Customary excipients include, but not limited to, flow agents to fill in to oral capsules, tableting agents, disintegrants to form tablets, flavoring agents, sweeteners to form chews and solidified fats to form suppositories.

TABLE 1
HME Parameters
Parameters
Extruder           Thermofisher Pharmalb 16
                   Steer Twin screw 20
Zone 5 temperature 27° C.
Zone 4 temperature 40° C.
Zone 3 temperature 80° C.
Zone 2 temperature 110° C.
Zone 1 temperature 150° C.
Screw speed (RPM)  300
Torque (%)         50-57
Feed rate (g/min)  6

TABLE 2
Mean pharmacokinetic parameters of test compound, treatment1 and treatment-2
	Control (with
PK	untreated extract)	Treatment-1	Treatment-2
parameters	Mean	SD	Mean	SD	Mean	SD
Tmax (h) @	3	NR	2	NR	3	NR
Cmax (ng/mL)	12.51	14.03	58.85	27.41	53.91	32.59
AUC0-24 h	101.12	131.36	358.04	157.05	398.92	233.99
(ng · h/mL)
AUC0-inf	2242.65#	NA	390.96	158.83	374.76$	NA
(ng · h/mL)
T1/2 (h)	134.65#	NA	6.62	1.97	3.21	NA
MRT last	7.46	4.19	7.61	1.32	8.41	4.77

Claims

1. A process for preparing a solid dispersion for improved therapeutic use, comprising:

i) blending 3β-hydroxyurs-12-en-28-oic acid, and a water-soluble polymer having a glass transition temperature lower than 284° C.;

ii) melt extruding the mixture at a temperature from about 50° C. to about 200° C.;

iii) grinding the melt extrudate; and

iv) blending the milled extrudate with excipients to form a pharmaceutical composition;

v) wherein said process is free from any solvent-associated processing steps; and

vi) said pharmaceutical composition has an increased bioavailability of at least two-folds over unprocessed material.

2. The process of claim 1, wherein the 3β-hydroxyurs-12-en-28-oic acid is a compound of formula:

3. The process of claim 1, wherein the 3β-hydroxyurs-12-en-28-oic acid is a chemical isolate, or salt or an extract containing 3β-hydroxyurs-12-en-28-oic acid.

4. The process of claim 1, wherein the water soluble polymer is selected from the group consisting of polyvinyl caprolactampolyvinyl acetate-polyethylene glycol graft copolymer, polyvinylpyrrolidone-vinyl acetate copolymer, polyethylene glycol, Eudragit® EPO, hypromellose acetate succinate and combination thereof.

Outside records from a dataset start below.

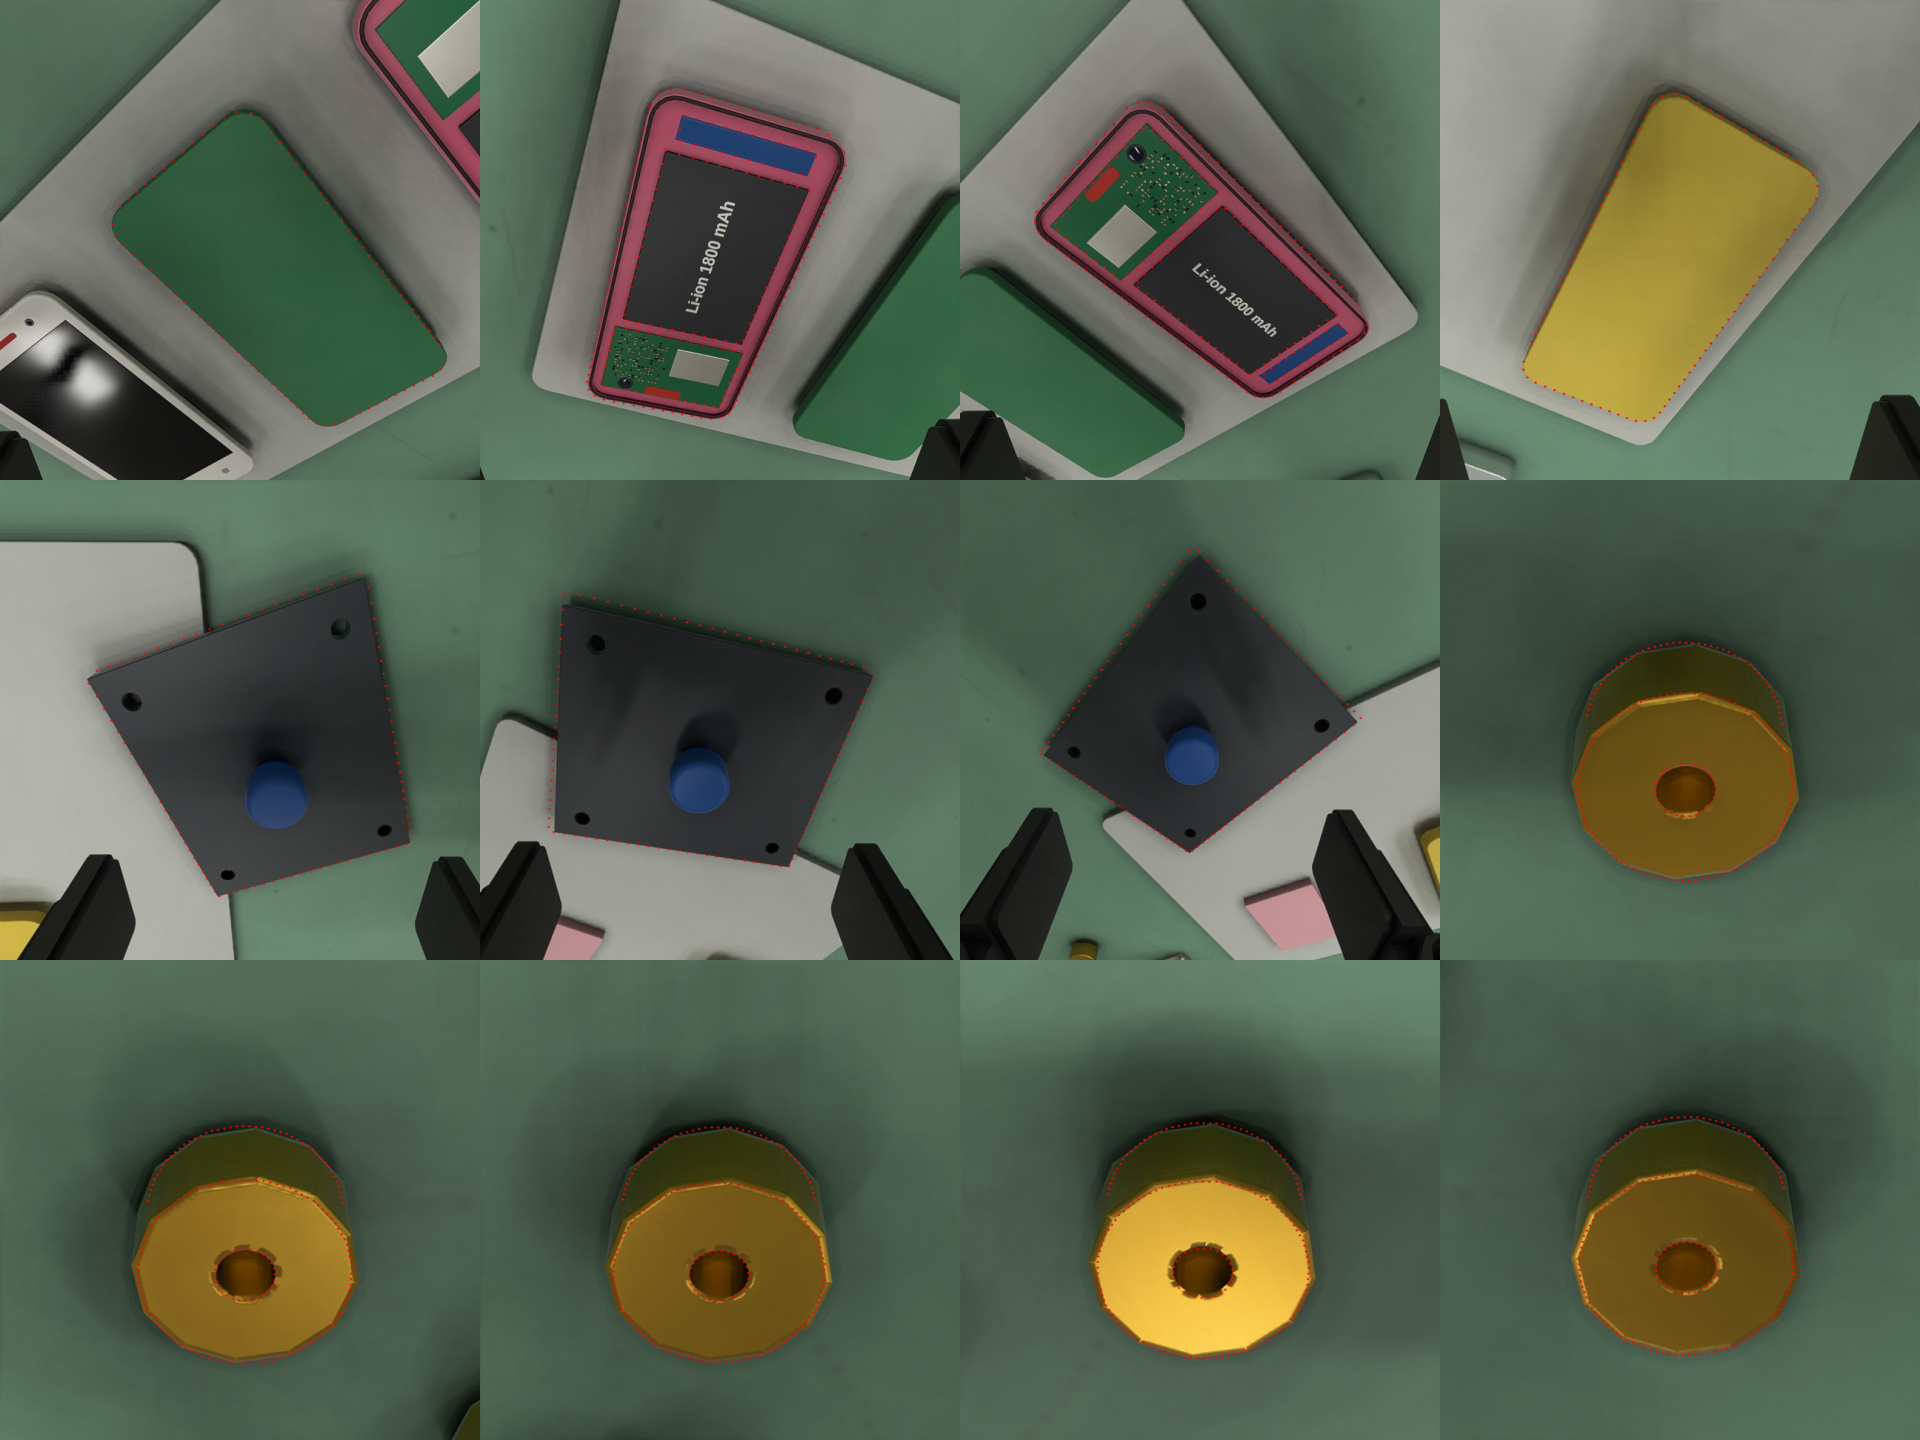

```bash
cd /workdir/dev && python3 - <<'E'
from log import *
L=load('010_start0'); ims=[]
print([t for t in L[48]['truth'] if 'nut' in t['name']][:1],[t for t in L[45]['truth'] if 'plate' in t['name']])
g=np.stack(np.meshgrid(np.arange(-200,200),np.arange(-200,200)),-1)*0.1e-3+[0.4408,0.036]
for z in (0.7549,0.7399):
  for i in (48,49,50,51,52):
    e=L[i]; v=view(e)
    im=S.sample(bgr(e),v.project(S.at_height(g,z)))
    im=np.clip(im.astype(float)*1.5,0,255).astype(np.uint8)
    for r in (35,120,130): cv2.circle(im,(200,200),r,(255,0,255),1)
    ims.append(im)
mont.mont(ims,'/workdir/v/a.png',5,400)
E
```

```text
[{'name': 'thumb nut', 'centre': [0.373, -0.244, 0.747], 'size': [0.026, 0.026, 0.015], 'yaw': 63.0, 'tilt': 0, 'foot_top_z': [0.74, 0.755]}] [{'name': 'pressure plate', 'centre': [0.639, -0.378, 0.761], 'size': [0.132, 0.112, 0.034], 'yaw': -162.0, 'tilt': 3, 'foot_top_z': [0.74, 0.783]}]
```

5. The process of claim 1, wherein the water-soluble polymer is poly vinylpyrrolidone-vinyl acetate copolymer.

6. The process of claim 1, wherein said 3β-hydroxyurs-12-en-28-oic acid is about 5% to about 50% of the weight of the pharmaceutical composition as a finished product.

7. The process of claim 1, wherein said water-soluble polymer is about 5% to about 50% of the weight of the pharmaceutical composition as a finished product.

8. The process of claim 1, wherein the blend of said 3β-hydroxyurs-12-en-28-oic acid and said water-soluble polymer is melted while it passes through at least four heating zones, wherein a temperature of the heating zone is sequentially lowered.

9. The process of claim 1, wherein the pharmaceutical composition prepared according to the method has bioavailability improved at least four folds over unprocessed material.

10. The process of claim 1, wherein the pharmaceutical composition is meant for mammals.